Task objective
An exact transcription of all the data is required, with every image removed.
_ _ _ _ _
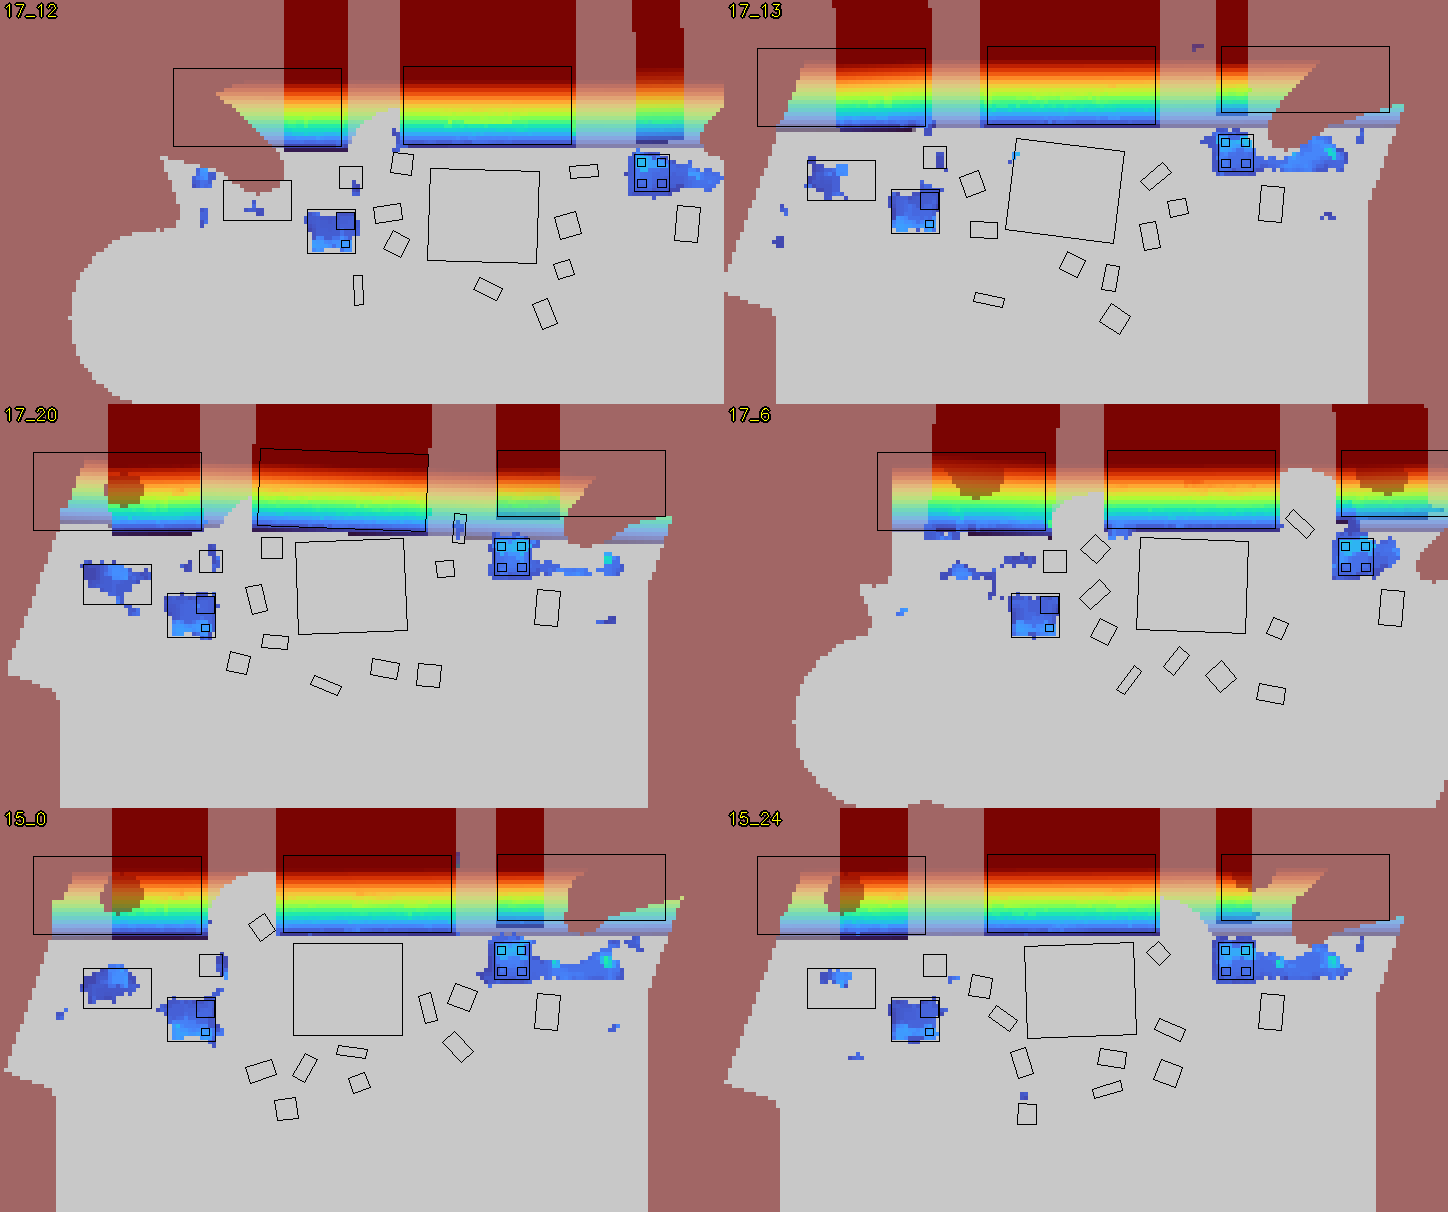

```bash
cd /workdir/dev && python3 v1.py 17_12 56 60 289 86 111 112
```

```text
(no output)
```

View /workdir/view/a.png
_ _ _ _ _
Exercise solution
```bash
cd /workdir/dev && python3 v1.py 17_12 56 60 289 86 111 112
```

```text
(no output)
```

View /workdir/view/a.png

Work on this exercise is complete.